You often refer to your significant other as a “steak & potatoes guy”.  Does that ever create a riff between you two?
I also call him the Road Food Warrior.  He seems amused. 

What are your top five restaurants in NYC?
Gotham, Le Bernardin, Esca, Bar Americain, Balthazar, Sfoglia.  Those six are my top five.

Do you have a favorite trend of late?
I love the dominance of potatoes. There can never be too much macaroni-and-cheese for me. I like Vietnamese food and BBQ. Exploiting seasonal products is a wonderful obsession except I’m already ramped out and those cute little wild asparagus stems are almost flavorless.

What’s your least favorite food trend (and yes, you must pick one)?
Bizarre combinations that are “interesting” rather than delicious.  Herbs and other lawn cuttings in my dessert.

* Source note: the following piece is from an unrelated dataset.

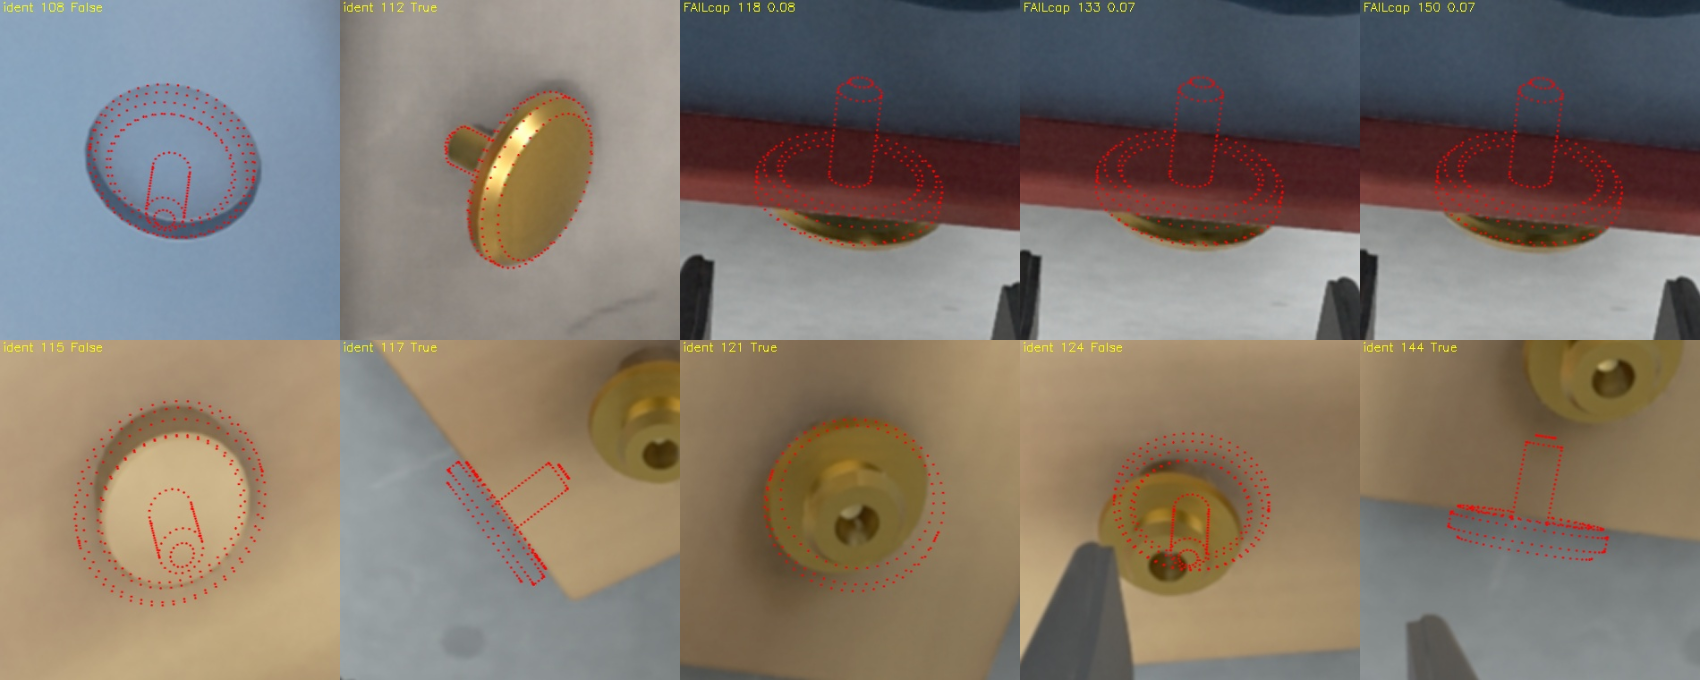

Rumor has it you’re gearing up to launch a website. Do tell… was set to launch May 8 which means…hopefully in May.  I’ll be writing BITE, my journal of what I ate and overheard. It will also carry travel tips, recipes, favorite places and an archive of articles from New York Magazine including vintage favorites not available anywhere on line.

Any other new projects on the horizon – spill the beans.
Still working on a children’s book about a little girl whose mother is a restaurant critic, while deciding if I have another novel in me. The distinguished writer Simon Wincester and I are the entertainment on a Remote Lands Private Jet Cuisine and Culture Tour through Bangkok, Burma, Bhutan, Kashgar and Cochin in October.